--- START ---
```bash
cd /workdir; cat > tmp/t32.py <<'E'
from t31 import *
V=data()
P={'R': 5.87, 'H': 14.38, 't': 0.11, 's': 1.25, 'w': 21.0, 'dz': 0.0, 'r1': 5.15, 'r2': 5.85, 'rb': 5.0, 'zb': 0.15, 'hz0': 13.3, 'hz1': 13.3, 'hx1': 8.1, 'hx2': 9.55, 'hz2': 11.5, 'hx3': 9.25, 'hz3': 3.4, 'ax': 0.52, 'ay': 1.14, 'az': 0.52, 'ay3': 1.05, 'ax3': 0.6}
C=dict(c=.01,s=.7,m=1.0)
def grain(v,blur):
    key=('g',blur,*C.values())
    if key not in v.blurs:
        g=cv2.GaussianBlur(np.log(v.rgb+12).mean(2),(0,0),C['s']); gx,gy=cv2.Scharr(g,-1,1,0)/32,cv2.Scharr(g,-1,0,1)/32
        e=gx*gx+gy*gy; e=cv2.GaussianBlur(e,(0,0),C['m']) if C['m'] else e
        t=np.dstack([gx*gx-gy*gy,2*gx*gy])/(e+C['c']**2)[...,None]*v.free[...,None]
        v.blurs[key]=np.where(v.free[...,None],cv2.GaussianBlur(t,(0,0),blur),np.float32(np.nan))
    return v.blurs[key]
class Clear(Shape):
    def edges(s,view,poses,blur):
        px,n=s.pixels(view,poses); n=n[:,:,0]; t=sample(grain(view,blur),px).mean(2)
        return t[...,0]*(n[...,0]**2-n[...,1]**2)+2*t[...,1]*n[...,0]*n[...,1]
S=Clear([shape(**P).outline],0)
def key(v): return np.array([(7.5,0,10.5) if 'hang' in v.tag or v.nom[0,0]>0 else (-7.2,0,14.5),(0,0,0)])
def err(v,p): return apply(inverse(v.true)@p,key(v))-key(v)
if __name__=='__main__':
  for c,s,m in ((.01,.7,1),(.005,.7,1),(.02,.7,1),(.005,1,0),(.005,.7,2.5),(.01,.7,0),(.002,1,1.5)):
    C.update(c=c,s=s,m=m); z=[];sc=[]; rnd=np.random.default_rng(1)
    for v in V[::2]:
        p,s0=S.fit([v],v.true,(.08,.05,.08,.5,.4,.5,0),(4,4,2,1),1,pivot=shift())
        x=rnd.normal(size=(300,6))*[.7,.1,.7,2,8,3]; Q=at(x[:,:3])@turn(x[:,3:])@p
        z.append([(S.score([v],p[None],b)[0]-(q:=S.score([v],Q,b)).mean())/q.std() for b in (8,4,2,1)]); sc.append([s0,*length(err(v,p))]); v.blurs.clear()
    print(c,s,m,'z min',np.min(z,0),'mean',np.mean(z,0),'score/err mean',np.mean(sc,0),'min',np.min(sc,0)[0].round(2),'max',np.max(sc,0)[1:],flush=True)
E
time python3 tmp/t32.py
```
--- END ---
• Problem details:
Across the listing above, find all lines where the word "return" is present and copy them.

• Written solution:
    return v.blurs[key]
        return t[...,0]*(n[...,0]**2-n[...,1]**2)+2*t[...,1]*n[...,0]*n[...,1]
def key(v): return np.array([(7.5,0,10.5) if 'hang' in v.tag or v.nom[0,0]>0 else (-7.2,0,14.5),(0,0,0)])
def err(v,p): return apply(inverse(v.true)@p,key(v))-key(v)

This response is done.